Бер задумался, забыв о еде. Неужели это – тот самый потерянный след?
Ах если бы Вальгест по-прежнему был с ними! Он сумел бы за одну ночь выяснить, тот след или не тот.
– Но тебе самому туда соваться больше не с руки, – продолжал Тородд. – Дружина в три десятка – сила немалая, да сидят они в крепости, которую Свенельд целым войском брал.
– И что же делать?
– Я тебе скажу, что делать.
Бер с волнением и надеждой посмотрел на отца. Тородд не славился как великий воин, да и, имея миролюбивый нрав, такой славы не искал. Но он участвовал в двух походах на Греческое царство со своим братом Ингваром – в первом неудачном и во втором, который закончился выплатой большой дани, а потом воевал с древлянами после смерти Ингвара, и опыта ему хватало.
– Я думаю, тебе пора выйти из этого дела. Ты истребил трех человек из пяти наших врагов – больше половины. Для истреблениях двоих оставшихся нужны другие силы и возможности. И я знаю, у кого они есть.
– У кого? – Бер ловил каждое слово отца, как если бы перед им говорил сам Один.
– У Мстислава Свенельдича, воеводы киевского. У Эльги, княгини. Мистина – Улеба названный отец, Эльга – его тетка по матери. Пусть они решают, как вашу Игморову братию из Навь-города выковыривать. Мистина ведь тоже имеет право мстить, и его право больше нашего с тобой. Оставь ему это дело. Нам теперь нужно передать ему эти вести.
– Так я… – Бер мысленно перекраивал свое ближайшее будущее, – мне ехать в Киев? Отсюда прямо? У вас же еще будут обозы на юг?

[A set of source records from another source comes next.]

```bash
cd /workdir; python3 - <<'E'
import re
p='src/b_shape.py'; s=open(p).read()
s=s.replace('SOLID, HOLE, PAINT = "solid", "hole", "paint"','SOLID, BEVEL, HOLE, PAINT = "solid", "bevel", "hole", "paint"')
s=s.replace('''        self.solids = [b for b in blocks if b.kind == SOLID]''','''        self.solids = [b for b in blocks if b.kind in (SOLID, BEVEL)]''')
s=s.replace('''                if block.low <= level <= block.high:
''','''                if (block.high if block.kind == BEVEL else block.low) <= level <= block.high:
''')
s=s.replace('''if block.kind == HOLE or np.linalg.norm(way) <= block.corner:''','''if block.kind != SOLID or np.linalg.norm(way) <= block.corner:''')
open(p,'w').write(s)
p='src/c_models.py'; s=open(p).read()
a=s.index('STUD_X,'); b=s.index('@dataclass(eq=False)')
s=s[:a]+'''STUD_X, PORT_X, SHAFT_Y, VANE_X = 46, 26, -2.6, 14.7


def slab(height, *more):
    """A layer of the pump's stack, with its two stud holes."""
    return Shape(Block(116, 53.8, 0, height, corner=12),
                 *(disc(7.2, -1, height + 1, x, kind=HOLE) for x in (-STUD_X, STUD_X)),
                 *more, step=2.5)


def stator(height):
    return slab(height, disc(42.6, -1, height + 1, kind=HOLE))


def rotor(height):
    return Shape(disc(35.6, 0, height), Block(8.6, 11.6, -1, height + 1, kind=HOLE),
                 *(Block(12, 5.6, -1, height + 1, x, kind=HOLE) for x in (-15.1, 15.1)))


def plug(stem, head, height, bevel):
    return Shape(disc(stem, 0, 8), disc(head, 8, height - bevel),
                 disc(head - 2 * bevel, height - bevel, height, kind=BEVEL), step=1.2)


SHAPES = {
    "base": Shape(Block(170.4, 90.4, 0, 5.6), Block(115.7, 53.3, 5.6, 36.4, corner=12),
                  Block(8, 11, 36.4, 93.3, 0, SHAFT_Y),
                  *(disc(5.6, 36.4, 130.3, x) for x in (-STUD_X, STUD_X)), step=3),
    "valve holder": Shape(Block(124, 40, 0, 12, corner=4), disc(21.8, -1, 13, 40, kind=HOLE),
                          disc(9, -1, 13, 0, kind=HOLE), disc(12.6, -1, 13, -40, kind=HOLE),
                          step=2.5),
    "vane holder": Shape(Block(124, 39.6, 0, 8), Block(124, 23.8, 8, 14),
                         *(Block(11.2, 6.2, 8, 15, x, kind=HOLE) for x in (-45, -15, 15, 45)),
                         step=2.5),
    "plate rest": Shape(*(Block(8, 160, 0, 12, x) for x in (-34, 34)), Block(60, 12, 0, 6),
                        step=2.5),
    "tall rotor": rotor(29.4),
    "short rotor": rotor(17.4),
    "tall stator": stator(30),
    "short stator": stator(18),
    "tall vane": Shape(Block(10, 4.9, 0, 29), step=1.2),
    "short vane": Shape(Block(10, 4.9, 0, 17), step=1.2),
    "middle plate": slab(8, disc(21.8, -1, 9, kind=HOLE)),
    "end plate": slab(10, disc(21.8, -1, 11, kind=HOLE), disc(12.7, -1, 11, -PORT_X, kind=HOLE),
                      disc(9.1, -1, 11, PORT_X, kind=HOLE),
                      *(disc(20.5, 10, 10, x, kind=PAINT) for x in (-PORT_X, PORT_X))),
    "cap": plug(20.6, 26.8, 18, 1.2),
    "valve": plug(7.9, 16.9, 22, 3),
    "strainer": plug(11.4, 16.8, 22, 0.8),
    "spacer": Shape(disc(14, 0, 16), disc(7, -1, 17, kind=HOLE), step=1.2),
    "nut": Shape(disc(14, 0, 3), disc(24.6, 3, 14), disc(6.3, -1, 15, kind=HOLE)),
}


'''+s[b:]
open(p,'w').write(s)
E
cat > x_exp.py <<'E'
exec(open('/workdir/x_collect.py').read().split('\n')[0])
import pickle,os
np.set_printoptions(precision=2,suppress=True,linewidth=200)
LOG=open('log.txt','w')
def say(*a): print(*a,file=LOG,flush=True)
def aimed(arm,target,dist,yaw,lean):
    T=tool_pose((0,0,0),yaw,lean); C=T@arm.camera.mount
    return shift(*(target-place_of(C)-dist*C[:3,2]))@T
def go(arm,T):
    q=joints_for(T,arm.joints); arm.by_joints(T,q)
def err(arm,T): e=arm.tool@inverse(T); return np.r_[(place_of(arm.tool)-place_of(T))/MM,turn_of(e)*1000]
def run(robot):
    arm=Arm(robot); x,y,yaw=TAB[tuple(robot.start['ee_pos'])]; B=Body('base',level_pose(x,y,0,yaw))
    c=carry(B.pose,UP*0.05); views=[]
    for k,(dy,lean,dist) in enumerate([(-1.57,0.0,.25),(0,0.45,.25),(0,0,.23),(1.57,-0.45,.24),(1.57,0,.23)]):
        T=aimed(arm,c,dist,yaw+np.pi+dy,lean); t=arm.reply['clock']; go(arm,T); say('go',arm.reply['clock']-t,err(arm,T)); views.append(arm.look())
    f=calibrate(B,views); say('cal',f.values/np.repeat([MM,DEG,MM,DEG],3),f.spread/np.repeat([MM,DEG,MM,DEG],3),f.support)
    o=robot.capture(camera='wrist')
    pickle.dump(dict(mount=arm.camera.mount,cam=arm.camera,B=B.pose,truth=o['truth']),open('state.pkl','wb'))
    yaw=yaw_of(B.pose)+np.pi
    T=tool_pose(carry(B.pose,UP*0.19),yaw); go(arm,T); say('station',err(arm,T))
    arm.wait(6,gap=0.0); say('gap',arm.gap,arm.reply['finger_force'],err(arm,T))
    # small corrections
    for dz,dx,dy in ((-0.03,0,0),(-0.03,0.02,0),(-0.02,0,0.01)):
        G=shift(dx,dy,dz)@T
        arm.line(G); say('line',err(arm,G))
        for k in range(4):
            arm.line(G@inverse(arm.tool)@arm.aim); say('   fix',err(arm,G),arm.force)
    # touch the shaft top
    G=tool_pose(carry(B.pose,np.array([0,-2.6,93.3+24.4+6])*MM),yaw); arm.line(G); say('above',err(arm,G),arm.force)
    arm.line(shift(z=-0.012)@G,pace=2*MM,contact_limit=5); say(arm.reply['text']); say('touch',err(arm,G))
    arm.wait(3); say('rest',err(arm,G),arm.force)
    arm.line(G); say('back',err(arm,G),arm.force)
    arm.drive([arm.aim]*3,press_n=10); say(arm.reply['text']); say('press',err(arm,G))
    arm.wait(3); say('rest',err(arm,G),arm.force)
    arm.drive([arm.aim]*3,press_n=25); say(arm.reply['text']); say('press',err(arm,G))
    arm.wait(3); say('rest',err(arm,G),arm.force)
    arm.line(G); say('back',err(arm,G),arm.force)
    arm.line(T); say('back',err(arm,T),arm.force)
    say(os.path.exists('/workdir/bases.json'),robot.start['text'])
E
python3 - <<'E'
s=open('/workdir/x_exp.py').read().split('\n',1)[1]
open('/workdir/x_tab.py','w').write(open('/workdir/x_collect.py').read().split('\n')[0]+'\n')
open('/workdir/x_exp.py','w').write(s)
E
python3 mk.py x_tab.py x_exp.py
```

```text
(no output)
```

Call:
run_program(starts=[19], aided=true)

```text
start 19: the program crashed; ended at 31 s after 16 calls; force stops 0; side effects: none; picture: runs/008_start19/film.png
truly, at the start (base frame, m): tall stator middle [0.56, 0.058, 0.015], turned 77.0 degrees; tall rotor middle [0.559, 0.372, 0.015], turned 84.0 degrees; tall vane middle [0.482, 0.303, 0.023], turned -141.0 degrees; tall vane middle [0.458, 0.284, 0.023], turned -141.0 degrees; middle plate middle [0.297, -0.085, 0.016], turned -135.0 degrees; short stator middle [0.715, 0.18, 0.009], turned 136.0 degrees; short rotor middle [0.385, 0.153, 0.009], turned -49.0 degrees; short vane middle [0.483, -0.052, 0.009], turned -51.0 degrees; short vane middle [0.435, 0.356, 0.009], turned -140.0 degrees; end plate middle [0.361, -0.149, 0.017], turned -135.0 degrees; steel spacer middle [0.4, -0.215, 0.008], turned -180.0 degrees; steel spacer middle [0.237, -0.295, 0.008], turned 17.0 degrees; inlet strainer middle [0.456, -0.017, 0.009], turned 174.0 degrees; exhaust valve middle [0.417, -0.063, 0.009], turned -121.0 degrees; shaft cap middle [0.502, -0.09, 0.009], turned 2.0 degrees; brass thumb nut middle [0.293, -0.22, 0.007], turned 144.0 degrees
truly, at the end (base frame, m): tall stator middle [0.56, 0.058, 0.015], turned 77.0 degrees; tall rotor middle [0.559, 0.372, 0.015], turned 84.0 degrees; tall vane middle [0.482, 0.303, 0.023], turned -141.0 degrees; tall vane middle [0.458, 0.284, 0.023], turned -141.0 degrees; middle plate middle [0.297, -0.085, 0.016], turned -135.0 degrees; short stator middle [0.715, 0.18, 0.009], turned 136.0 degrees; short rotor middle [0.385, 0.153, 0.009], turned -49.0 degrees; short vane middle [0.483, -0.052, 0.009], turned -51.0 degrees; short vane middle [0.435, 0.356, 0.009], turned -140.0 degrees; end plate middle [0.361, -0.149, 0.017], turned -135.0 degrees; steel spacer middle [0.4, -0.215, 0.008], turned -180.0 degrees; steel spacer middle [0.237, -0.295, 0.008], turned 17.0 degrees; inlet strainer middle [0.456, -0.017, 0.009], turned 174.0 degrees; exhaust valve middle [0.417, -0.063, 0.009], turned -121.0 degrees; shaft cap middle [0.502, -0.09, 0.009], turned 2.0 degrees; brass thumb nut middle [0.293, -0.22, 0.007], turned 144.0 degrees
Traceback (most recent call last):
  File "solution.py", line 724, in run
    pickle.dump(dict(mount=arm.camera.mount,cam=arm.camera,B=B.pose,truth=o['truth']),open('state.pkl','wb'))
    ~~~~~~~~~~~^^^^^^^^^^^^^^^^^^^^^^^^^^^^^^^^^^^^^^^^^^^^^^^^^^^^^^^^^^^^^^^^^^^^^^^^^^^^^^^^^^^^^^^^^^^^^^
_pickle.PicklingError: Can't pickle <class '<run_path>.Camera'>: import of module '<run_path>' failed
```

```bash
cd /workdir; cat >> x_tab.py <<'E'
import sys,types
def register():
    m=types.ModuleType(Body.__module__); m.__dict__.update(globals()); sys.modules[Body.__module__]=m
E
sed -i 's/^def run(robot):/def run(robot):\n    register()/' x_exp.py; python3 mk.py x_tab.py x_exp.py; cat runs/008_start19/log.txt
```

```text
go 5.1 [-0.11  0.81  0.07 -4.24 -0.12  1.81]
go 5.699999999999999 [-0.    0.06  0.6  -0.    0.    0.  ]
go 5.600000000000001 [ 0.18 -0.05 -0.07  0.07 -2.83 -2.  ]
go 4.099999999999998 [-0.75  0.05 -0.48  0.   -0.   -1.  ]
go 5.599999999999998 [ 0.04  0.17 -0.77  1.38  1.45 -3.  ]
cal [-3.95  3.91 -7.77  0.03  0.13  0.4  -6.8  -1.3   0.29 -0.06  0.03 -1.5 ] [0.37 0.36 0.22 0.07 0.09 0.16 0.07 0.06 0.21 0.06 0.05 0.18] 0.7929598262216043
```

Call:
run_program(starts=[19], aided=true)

– Гонца мы найдем, а тебе надо ехать домой в Хольмгард. Там нет хозяина, кроме Малфы, а негоже свалить все дела на женщину, когда в семье есть мужчина. И что до этой девушки… Не думал я, что мне придется стать родичем этого выскочки, Эскиля Тени, но если он хорошо к тебе отнесся и помог чем смог, и если его дочь от Каменной Хельги тебе нравится – я разрешаю тебе жениться. Сделай это поскорее. Порадуй дух матушки моими внуками, а ее правнуками.
– Но я давал обет… – пробормотал Бер, не зная, что подумать.
– Я такого мнения, что ты его выполнил. Ты сам мне рассказывал, что сказала матушка, когда ты возил ее на то место. Она обещала отдать все силы, а потом, сказала, пусть Фрейя заберет меня. Фрейя призвала ее. Это значит, что вы с ней свое дело сделали. И пусть с Одином дальше бодается Мистина. Он любит сильных противников, только в последние годы маловато их встречал!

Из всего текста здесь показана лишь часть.